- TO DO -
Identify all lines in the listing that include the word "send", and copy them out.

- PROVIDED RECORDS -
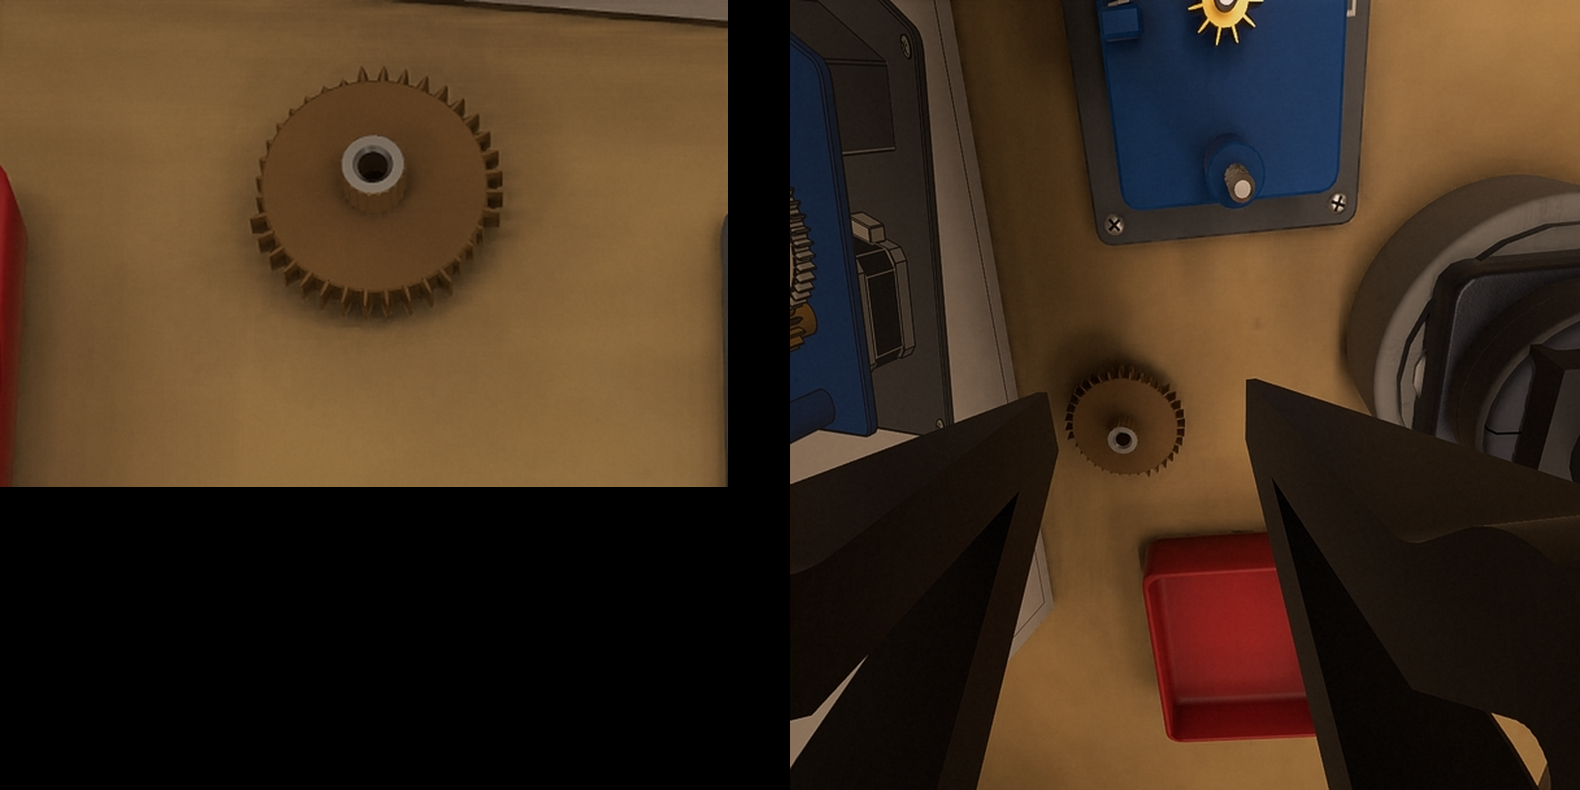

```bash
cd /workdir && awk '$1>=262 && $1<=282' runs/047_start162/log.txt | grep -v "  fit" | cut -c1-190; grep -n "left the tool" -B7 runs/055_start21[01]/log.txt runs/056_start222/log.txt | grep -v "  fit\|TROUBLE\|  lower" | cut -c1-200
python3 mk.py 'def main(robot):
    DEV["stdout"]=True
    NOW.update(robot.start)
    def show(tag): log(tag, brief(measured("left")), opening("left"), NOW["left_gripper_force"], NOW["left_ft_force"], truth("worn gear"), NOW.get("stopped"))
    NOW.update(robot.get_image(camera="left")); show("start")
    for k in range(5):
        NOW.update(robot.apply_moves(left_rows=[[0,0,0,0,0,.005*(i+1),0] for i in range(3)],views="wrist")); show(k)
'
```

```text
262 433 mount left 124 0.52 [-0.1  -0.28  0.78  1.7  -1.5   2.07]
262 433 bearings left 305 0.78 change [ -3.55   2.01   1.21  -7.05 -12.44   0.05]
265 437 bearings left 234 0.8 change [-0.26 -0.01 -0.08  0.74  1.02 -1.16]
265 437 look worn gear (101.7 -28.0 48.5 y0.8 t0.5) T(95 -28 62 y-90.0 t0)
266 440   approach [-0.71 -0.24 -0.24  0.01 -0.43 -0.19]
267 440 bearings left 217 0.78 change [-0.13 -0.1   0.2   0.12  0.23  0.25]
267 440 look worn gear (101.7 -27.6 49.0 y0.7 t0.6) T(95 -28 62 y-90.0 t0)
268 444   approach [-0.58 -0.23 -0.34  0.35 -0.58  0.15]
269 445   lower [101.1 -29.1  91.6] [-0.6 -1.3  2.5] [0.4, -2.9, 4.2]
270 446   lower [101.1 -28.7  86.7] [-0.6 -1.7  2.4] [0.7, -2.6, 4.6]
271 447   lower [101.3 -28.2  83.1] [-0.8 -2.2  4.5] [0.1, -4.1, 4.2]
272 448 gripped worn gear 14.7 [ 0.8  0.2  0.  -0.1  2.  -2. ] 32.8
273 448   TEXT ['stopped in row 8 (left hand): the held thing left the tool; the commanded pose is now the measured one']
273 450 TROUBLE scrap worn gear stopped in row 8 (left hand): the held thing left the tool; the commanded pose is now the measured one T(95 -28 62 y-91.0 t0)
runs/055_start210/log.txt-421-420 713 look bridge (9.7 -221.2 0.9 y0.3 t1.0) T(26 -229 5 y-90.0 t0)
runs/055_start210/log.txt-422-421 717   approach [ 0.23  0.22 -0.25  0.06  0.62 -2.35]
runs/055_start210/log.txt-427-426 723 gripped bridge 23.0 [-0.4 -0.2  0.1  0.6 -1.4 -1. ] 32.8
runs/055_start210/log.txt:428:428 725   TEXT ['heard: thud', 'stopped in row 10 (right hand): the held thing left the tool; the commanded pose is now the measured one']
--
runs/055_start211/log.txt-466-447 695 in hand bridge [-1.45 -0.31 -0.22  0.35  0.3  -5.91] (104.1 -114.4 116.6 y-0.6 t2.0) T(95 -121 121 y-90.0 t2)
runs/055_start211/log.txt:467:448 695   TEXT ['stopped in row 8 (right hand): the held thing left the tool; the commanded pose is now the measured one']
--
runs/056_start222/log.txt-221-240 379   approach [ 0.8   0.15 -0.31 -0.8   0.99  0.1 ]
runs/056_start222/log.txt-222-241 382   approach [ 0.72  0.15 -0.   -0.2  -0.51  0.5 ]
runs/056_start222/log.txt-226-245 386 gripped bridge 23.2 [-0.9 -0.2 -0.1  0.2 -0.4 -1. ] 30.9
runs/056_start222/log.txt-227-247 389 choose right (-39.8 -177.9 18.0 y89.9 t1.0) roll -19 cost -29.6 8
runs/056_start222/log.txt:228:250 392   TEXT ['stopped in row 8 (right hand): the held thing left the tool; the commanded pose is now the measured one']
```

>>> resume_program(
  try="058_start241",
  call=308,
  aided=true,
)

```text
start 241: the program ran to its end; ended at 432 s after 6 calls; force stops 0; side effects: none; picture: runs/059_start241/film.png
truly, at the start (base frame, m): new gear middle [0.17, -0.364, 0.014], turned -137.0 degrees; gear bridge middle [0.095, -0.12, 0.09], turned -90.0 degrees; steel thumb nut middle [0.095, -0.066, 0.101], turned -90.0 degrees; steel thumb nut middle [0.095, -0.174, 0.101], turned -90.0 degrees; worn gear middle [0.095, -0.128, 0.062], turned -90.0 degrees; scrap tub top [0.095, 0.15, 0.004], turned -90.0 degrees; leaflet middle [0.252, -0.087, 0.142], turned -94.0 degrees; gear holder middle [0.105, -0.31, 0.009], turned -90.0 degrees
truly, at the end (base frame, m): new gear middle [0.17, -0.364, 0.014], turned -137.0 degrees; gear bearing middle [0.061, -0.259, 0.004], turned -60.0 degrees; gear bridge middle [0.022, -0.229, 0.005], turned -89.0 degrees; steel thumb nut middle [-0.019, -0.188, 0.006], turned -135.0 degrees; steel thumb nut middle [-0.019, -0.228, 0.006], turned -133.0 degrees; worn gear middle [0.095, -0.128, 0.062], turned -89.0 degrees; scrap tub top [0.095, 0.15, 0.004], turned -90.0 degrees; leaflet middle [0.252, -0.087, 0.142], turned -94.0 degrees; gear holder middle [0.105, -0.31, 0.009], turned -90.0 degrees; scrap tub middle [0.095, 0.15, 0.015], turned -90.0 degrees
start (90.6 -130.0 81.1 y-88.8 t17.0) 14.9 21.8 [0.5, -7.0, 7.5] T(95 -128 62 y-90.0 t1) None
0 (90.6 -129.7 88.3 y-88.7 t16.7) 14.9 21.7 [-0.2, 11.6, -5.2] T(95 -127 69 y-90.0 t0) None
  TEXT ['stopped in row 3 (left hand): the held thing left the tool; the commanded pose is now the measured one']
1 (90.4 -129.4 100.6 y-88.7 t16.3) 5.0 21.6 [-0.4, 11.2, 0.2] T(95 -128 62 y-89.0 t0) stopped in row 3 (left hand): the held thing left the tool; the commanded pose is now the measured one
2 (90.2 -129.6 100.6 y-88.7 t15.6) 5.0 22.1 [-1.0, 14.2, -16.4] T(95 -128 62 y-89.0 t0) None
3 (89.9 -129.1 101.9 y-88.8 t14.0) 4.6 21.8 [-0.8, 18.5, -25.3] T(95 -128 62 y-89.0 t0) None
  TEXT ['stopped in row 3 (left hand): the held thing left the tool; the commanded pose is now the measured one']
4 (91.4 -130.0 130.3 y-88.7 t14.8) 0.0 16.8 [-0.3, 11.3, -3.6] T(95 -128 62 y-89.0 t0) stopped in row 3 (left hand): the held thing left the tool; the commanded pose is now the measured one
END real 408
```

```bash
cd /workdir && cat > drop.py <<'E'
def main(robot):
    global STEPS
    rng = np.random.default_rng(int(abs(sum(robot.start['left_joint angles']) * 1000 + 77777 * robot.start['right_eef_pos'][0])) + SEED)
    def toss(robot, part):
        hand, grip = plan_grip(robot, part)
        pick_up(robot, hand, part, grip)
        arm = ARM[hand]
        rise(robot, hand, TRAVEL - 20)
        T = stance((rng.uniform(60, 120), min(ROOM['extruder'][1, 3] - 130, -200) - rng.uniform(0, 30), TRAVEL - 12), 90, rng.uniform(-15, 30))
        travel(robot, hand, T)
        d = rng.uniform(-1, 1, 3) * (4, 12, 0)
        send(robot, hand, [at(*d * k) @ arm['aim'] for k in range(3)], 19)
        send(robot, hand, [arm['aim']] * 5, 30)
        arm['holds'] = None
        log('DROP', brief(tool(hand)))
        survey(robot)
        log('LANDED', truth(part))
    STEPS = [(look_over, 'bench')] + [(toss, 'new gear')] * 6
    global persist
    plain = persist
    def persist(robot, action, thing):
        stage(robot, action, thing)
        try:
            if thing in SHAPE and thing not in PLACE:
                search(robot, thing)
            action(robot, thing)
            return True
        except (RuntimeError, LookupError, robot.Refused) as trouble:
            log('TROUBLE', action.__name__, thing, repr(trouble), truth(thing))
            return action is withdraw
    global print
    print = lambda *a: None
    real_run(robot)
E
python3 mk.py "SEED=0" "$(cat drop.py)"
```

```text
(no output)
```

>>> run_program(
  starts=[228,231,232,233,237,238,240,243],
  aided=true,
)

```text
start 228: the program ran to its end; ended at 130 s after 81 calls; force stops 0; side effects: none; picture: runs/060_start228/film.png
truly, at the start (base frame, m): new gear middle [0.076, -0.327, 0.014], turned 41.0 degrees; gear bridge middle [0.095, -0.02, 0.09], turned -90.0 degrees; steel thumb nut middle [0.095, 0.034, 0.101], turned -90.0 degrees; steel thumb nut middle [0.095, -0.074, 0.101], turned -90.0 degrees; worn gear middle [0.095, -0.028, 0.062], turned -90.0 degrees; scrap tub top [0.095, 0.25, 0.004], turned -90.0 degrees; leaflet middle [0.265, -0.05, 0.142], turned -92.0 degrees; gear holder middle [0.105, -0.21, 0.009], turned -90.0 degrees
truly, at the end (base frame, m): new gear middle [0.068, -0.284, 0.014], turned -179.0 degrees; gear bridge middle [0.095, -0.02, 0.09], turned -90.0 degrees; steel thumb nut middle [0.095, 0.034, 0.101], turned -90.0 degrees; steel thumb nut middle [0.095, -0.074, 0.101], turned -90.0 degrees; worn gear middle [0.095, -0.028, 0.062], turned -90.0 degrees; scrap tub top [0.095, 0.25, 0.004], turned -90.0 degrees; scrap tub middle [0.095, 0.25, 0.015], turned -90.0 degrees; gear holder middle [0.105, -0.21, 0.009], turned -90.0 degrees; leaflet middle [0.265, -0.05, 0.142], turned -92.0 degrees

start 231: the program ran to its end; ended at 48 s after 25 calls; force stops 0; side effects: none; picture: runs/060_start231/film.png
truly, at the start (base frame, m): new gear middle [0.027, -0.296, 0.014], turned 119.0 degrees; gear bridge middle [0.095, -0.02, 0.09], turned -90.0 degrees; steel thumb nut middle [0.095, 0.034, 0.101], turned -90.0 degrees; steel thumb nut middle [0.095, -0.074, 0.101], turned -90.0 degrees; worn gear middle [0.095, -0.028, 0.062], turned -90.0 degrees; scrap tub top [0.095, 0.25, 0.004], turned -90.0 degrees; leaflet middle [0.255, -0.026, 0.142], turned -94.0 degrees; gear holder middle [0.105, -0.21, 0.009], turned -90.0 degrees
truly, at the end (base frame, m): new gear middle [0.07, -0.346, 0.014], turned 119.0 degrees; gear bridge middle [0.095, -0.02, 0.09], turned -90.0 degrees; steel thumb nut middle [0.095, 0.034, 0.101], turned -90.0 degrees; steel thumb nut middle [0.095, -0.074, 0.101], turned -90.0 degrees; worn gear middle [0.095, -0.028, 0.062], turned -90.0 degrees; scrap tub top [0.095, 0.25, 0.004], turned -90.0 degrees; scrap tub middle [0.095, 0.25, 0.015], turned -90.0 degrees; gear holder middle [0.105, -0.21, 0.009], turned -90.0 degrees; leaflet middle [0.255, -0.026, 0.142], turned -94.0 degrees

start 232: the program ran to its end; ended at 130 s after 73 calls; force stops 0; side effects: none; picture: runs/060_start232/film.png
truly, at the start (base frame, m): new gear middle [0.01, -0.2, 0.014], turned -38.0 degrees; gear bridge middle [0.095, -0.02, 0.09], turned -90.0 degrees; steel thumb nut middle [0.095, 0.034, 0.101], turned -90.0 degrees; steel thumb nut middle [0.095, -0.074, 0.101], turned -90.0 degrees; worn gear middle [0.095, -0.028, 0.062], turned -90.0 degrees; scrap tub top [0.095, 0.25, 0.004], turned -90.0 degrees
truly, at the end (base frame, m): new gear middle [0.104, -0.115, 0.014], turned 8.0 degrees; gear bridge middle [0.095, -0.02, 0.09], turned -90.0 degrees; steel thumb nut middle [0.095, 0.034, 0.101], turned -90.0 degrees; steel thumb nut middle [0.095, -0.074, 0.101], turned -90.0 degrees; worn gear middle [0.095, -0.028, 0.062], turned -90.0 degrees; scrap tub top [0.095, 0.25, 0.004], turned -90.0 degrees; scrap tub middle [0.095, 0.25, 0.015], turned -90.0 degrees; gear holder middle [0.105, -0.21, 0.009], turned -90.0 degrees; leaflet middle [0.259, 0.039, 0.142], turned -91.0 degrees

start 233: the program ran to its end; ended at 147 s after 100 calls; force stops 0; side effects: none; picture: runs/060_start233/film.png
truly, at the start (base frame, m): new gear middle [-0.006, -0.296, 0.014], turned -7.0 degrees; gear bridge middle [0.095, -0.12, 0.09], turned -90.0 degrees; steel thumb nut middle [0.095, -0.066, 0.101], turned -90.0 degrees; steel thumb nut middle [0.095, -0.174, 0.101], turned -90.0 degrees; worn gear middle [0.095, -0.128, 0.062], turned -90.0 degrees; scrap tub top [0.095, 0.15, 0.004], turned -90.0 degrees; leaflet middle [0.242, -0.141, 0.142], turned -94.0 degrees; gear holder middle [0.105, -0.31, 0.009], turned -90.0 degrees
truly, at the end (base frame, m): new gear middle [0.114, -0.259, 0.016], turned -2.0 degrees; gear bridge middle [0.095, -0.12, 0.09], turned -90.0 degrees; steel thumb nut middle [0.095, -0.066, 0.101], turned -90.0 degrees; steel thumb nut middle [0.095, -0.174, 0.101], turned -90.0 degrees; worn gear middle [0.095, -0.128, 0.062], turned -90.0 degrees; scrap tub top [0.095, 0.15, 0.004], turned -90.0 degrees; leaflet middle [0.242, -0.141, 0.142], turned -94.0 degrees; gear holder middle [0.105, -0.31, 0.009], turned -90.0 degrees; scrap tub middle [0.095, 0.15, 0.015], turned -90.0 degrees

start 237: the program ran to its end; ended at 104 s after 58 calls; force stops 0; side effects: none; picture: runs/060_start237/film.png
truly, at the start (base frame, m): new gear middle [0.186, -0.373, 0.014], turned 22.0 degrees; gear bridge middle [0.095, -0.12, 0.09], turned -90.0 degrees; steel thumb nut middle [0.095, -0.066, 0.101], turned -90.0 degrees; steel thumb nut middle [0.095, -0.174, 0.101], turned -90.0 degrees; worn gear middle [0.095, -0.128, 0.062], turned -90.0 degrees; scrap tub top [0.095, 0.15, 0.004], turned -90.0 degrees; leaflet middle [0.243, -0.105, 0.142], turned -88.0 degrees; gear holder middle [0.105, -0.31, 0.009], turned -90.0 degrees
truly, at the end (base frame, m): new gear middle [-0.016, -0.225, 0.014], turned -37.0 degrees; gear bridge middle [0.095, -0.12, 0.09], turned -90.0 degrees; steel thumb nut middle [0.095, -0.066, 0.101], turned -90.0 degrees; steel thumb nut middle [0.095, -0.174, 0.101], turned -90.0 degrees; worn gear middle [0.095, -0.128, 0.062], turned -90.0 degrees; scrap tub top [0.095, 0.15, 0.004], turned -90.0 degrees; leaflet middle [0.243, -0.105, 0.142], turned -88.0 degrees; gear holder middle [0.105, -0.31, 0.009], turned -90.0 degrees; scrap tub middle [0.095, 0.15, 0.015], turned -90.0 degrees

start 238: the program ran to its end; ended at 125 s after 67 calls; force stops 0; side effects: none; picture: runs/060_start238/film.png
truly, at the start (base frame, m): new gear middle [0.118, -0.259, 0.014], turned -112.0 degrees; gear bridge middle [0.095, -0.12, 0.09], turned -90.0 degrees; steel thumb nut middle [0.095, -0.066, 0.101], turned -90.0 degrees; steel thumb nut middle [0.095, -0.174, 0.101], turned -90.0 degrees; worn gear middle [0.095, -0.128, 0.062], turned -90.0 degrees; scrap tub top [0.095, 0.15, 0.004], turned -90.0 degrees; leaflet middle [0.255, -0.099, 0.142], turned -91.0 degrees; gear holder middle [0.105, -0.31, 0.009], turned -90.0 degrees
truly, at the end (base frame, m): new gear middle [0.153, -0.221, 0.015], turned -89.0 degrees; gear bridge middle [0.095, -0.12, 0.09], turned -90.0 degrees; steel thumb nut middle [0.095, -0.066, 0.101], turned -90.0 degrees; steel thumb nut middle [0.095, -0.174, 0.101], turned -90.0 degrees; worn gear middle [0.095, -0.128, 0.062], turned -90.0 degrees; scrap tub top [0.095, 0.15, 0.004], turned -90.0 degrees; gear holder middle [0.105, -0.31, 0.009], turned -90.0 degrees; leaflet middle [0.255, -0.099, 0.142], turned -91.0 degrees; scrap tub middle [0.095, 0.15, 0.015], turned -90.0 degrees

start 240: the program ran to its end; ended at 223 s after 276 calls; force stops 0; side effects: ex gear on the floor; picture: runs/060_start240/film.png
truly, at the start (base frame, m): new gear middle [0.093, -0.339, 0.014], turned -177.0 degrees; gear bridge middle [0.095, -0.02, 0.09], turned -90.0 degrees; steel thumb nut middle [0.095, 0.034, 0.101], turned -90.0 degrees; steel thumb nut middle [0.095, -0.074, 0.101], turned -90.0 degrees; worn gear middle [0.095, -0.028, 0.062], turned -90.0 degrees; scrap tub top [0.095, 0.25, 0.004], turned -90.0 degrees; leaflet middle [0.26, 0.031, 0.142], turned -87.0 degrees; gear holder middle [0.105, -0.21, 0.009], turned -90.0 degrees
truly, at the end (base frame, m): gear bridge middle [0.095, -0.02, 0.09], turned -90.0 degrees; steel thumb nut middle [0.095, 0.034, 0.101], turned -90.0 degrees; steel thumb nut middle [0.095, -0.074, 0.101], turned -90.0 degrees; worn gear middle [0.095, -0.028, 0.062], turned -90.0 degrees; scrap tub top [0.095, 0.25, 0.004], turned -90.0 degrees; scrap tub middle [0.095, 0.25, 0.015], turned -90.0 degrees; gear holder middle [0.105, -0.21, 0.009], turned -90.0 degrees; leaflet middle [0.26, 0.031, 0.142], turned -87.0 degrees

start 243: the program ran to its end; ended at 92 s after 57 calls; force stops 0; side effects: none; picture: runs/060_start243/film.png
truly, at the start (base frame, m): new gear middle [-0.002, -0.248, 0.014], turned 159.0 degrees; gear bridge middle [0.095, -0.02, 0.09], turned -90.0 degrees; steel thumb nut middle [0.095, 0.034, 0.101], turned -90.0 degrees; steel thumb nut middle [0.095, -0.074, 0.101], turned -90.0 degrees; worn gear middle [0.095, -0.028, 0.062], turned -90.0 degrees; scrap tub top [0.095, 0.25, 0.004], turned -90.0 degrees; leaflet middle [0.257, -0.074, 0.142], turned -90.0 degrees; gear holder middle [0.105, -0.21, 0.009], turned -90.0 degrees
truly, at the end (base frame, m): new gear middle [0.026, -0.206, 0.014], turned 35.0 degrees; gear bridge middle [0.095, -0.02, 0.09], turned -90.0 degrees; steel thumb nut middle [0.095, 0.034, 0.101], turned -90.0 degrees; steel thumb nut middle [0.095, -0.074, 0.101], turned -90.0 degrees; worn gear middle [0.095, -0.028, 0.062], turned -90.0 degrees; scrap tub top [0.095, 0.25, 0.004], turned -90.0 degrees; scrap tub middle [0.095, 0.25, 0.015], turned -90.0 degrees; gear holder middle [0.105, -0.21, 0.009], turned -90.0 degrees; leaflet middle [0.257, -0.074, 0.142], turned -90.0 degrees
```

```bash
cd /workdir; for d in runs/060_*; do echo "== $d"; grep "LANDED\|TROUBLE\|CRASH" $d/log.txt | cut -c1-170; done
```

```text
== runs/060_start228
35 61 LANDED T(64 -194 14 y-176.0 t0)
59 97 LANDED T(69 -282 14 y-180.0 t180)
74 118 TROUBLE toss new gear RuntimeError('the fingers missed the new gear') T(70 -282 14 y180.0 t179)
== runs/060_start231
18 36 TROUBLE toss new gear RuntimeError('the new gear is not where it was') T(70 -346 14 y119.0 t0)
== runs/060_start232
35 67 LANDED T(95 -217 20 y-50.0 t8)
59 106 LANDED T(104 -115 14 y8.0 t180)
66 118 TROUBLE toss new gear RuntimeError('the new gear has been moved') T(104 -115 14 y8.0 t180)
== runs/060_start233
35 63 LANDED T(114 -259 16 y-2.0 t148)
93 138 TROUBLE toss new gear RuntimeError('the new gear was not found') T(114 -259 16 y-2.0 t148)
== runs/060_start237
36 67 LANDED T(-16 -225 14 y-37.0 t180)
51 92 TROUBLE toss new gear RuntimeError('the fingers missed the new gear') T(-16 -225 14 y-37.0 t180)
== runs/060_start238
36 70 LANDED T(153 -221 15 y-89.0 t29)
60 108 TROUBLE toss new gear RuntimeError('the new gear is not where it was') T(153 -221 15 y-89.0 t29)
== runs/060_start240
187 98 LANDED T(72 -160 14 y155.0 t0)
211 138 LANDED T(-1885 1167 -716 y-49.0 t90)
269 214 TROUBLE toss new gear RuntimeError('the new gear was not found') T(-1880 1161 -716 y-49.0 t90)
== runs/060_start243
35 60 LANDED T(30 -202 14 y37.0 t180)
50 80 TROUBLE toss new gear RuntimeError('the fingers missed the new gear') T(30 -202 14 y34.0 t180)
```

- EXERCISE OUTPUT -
        send(robot, hand, [at(*d * k) @ arm['aim'] for k in range(3)], 19)
        send(robot, hand, [arm['aim']] * 5, 30)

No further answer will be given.